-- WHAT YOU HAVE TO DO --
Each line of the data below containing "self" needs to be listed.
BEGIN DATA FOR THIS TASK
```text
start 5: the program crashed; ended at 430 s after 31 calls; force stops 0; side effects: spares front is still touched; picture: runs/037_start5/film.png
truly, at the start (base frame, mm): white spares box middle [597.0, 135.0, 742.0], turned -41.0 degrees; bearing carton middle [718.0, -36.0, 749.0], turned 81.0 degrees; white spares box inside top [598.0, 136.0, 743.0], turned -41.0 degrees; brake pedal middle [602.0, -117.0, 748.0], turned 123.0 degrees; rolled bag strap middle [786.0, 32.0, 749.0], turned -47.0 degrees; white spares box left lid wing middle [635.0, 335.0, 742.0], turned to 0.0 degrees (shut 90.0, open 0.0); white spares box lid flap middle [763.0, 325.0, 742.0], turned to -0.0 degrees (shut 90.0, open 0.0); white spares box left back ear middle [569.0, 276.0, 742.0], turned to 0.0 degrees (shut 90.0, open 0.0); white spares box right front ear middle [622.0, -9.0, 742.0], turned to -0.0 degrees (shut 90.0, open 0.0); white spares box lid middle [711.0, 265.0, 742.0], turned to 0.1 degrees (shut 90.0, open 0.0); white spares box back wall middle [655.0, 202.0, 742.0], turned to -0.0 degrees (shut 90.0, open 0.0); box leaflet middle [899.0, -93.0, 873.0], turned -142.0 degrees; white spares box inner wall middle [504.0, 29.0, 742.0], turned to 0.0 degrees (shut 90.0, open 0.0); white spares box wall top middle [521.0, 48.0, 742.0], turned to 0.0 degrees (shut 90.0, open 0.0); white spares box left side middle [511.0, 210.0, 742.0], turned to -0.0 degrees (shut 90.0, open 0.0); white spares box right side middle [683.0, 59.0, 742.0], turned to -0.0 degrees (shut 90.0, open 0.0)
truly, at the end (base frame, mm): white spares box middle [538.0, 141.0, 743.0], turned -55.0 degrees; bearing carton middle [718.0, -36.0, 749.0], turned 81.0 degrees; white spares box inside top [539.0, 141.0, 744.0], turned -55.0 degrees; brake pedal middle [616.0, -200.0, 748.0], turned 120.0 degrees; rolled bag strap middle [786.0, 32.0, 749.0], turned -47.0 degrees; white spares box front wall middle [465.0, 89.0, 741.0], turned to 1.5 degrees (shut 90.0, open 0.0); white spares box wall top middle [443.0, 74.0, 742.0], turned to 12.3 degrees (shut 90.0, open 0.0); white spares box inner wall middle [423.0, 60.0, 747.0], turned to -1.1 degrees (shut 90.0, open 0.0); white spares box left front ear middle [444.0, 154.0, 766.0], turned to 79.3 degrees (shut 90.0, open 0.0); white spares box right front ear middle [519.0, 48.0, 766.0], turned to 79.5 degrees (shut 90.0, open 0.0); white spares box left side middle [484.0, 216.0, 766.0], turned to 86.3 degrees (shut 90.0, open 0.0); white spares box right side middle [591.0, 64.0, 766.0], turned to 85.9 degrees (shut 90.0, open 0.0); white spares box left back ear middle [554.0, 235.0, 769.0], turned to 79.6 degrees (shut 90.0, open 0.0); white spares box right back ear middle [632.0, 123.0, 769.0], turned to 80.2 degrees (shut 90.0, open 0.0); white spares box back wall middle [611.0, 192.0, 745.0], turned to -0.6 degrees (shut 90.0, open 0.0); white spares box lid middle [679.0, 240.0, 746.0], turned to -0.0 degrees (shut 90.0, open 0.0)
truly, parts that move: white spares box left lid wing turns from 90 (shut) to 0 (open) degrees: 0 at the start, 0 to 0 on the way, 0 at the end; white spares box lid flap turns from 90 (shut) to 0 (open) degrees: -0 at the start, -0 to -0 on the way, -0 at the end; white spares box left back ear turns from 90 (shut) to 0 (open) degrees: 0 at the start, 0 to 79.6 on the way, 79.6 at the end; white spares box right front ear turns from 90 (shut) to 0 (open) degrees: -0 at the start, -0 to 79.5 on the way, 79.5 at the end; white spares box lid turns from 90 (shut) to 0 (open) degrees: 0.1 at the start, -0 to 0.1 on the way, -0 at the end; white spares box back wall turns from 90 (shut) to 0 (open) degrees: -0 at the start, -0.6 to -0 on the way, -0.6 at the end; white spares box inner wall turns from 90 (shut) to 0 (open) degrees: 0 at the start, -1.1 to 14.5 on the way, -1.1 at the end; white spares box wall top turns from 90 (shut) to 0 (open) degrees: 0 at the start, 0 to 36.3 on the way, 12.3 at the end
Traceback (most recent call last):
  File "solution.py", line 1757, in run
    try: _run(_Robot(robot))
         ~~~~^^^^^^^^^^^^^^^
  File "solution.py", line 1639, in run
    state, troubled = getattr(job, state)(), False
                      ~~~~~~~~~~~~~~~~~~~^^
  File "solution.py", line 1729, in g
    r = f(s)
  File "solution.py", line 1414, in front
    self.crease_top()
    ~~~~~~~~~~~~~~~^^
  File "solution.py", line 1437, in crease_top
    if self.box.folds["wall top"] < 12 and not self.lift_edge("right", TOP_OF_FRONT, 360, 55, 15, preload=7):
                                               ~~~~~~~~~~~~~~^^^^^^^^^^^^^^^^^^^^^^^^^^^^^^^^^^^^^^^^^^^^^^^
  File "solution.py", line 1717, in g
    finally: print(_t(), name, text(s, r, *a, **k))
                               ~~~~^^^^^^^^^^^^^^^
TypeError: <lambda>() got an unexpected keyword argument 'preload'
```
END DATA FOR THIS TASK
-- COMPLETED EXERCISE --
    self.crease_top()
    if self.box.folds["wall top"] < 12 and not self.lift_edge("right", TOP_OF_FRONT, 360, 55, 15, preload=7):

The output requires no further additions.